Today is the National Day of Mourning, which recognizes those who’ve died or been injured at work.
The town of Lunenburg will be live streaming a ceremony this year, in place of their usual in-person event.
Danny Cavanagh, President of the Nova Scotia Federation of Labour, said the government needs to do more to prevent workplace death.
“Our labour standards in Nova Scotia are completely outdated,” he said in an interview. “They haven’t been modernized; they haven’t been updated in their entirety for 40 plus years now.”
Cavanagh noted that in a rapidly changing world, labour standards should be reviewed every five years as new technology is introduced.
32 people died related to work in 2020 — more than the province has seen since 2008, when 20 people died from work related causes, according to data released from the Workers Compensation Board and the Department of Labour and Advanced Education .
In 2020, 18 were on-the-job deaths, while the other 14 were related to either long or short-term injuries or illness sustained from work.
This number is linked in part to the six lives lost in the sinking of the Chief William Saulis and the Portapique mass murder which claimed the lives of two people who were working, said Stuart MacLean, CEO of the Workers Compensation Board.

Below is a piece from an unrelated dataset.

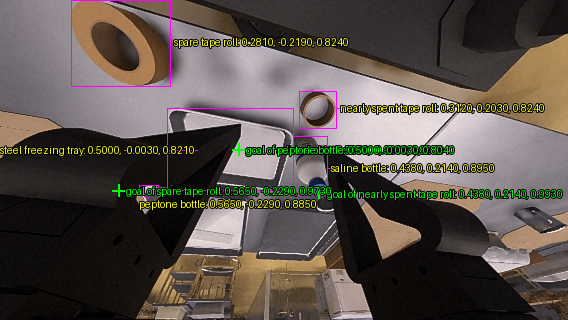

He likened workplace safety to the COVID-19 pandemic and says the way to lower workplace related deaths is to foster a safety culture in workplaces.
“There’s all the same elements of what’s taking place in the pandemic: … you have [to have] strategies around raising awareness and following best practice approaches. The hard hat becomes the mask,” he said in an interview.
The Nova Scotia Federation of Labour normally hosts a ceremony of their own to mark the day of mourning outside Province House in Halifax. This is the second year that the pandemic has cancelled the plan.
The town of Lunenburg will live stream their ceremony on the town YouTube channel and on Zoom at 12 p.m. today.
“We have to commit ourselves to continuous improvement and to really caring about this,” said MacLeod “It’s not enough to know about it, we have to care about it to the point that if we don’t, it can be life or death.”